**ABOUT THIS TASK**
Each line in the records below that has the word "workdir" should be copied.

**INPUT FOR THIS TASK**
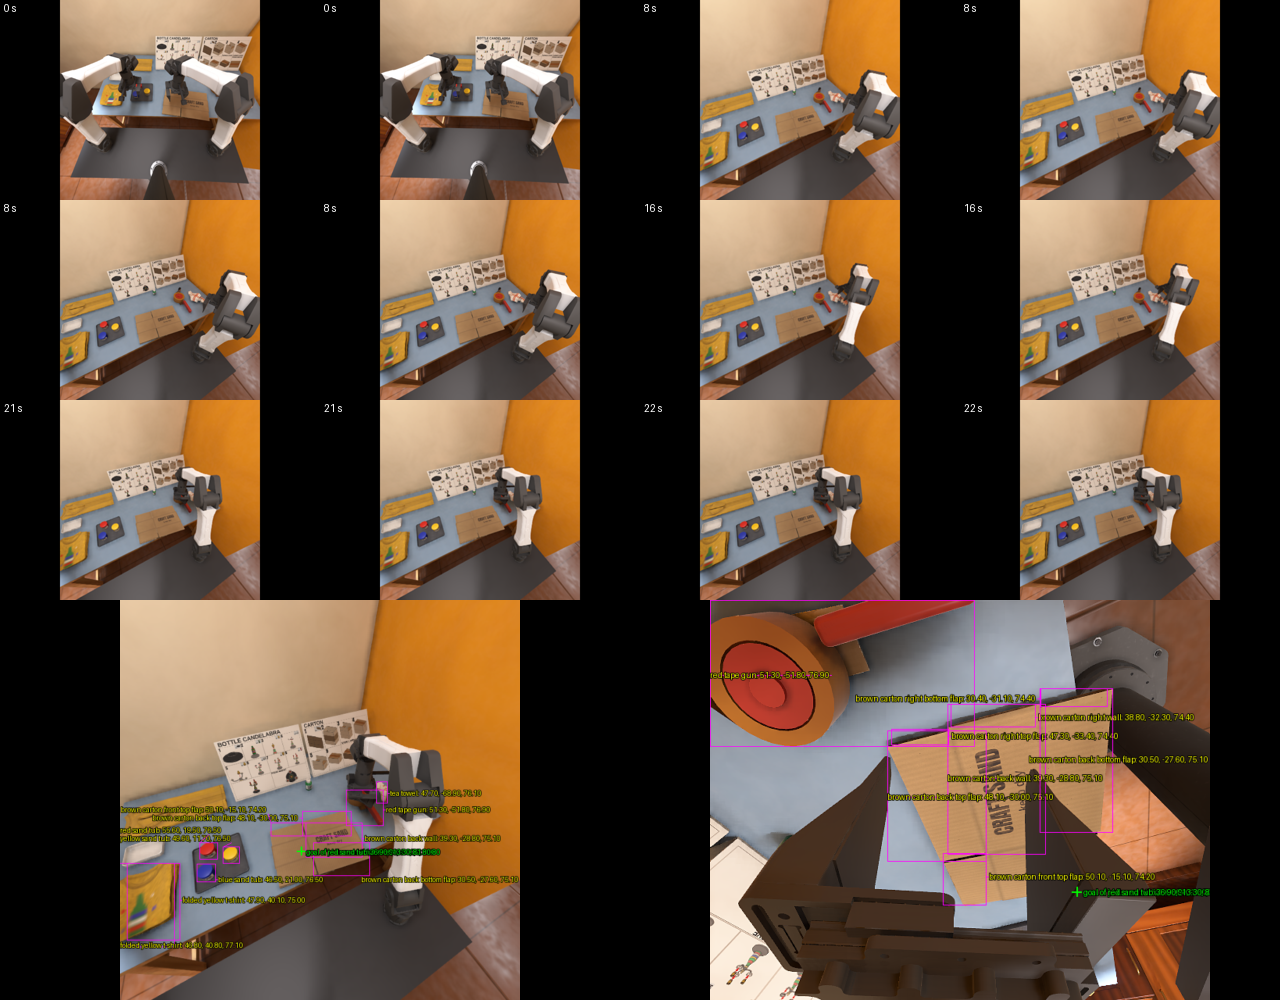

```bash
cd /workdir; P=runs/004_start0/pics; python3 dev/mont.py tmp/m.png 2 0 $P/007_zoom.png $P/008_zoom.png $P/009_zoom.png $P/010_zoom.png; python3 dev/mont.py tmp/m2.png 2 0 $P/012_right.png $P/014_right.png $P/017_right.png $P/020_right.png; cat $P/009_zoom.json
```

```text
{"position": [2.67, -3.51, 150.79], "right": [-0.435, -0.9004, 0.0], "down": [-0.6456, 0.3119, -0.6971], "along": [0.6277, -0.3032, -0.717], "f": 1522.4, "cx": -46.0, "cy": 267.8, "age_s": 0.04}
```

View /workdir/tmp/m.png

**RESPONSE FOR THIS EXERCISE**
cd /workdir; P=runs/004_start0/pics; python3 dev/mont.py tmp/m.png 2 0 $P/007_zoom.png $P/008_zoom.png $P/009_zoom.png $P/010_zoom.png; python3 dev/mont.py tmp/m2.png 2 0 $P/012_right.png $P/014_right.png $P/017_right.png $P/020_right.png; cat $P/009_zoom.json
View /workdir/tmp/m.png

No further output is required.